Nope, nothing to see here. Just a fully authentic Barry Bonds* rookie season baseball card. Damn it, if only he’d played for the Mets that year so I could finally use my stupid ass Metroid joke. <fingersCrossed>Oh well, maybe the Yankees will trade Giambi to the Mets soon.</fingersCrossed>
Call me an asshole, but I was truly hoping the Barry Bonds* slump would stretch long enough to the point where he didn’t tie Hank’s all time home run record until September 11, but alas, this dream did not transpire. Who knows, maybe the next HR won’t come for about five weeks and we can still associate this disgrace with the saddest day in American history. Is that wrong? You’re right, that is wrong. Fine, stretch out the season and let him hit it on December 7 instead. With the lack of history being taught in the
public government school system, no one will ever notice. Unless of course that’s Paris Hilton’s birthday or something???
I never thought I’d say this, but… “Let’s Go A-Rod!!!!” Oh well, at least Bonds* hasn’t passed the world home run king.
My favorite part of the “historic” home run was that of Major League Baseball commissioner Bud Selig’s “celebration” as Bonds* rounded the bases. The expression on his face looked somewhere between him being forced to watch a snuff film involving an 80 year-old woman and one of the family pets, and a Keanu Reeves movie not co-starring Laurence Fishburne.

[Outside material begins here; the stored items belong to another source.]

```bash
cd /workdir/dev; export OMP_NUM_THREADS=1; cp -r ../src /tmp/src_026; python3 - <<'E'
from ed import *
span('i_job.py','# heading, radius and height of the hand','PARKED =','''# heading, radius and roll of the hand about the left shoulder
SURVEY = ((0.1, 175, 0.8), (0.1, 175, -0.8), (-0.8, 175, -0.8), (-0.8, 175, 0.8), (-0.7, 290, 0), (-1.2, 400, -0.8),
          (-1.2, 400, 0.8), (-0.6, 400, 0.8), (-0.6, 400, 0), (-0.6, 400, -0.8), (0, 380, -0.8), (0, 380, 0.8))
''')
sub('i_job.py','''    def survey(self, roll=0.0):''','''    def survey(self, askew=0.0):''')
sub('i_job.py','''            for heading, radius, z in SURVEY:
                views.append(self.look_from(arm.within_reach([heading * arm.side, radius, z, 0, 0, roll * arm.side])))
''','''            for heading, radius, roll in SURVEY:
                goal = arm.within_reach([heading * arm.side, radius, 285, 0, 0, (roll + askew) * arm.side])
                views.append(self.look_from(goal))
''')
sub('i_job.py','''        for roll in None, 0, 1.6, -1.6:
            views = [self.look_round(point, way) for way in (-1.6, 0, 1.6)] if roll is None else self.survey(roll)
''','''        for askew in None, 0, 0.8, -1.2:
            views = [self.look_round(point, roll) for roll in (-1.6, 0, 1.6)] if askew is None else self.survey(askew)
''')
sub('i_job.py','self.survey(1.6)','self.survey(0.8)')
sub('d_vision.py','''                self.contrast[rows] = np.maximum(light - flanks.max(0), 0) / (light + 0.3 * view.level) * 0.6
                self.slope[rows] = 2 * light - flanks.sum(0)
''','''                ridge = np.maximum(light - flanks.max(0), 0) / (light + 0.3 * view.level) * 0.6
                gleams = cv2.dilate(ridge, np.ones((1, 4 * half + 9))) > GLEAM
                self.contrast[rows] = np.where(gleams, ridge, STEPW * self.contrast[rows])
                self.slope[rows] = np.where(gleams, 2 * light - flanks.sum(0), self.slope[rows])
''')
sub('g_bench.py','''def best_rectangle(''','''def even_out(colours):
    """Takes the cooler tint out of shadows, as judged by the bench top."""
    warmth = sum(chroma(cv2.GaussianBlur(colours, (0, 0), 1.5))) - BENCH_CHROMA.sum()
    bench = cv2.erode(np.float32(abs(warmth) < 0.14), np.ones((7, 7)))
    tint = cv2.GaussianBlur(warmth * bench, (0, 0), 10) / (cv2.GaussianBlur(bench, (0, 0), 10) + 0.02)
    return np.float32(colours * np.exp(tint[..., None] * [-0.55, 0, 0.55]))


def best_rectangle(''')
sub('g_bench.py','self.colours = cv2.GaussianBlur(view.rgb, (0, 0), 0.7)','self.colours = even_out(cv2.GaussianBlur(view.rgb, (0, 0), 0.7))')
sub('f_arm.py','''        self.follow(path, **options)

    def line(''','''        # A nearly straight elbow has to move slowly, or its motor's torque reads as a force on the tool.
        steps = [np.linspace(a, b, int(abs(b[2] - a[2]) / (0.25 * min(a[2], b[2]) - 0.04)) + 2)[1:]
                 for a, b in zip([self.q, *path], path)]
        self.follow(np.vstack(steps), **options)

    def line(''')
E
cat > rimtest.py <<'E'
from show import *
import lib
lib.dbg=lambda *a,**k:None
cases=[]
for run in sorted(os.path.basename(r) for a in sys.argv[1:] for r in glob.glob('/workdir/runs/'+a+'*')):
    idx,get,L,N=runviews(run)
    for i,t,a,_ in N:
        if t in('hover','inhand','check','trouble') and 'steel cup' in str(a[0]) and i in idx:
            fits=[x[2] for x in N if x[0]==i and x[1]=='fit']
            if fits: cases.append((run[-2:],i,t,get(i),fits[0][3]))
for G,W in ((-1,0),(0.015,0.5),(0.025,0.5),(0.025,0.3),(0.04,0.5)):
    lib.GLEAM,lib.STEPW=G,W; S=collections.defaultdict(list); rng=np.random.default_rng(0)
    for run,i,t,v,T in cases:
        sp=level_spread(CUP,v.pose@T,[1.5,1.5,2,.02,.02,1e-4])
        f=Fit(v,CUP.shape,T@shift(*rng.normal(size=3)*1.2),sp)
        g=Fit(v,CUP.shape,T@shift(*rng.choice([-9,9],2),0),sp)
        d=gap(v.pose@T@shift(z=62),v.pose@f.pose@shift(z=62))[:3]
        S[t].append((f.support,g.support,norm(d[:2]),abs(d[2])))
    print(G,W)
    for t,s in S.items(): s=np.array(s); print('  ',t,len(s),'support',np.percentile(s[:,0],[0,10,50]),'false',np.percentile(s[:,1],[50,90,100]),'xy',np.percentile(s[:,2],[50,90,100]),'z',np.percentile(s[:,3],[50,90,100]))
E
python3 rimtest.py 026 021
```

I did enjoy the post game interviews when they trotted out the dude that “caught” the home run ball that Bonds* hit. Seriously, I was waiting for this guy to break into the “I’d like to thank Jesus and my Mom” speech. Don’t believe me? As soon as I find the video I’ll embed it. For now, here’s one of his quotes.
“I’m not the one who made any big accomplishment. I just happened to be in the right place at the right time. It was pretty neat to be a part of history,” Hughes said.
Really Hughes, no big accomplishment you say? Come on man, give credit where credit is due. You did something that most couldn’t do in a life time without the help of several very important skills, such as the ability to see or having arms with opposable thumbs. Trust me, there are some people in the world who couldn’t perform such an amazing and triumphant feat. And look on the bright side, you did it all without the assistance of performance inhancing drugs. Kudos to you Hughes; you’re truly a hall of fame kind of guy. And by hall of fame I mean you could work there… as a janitor… or maybe a security guard.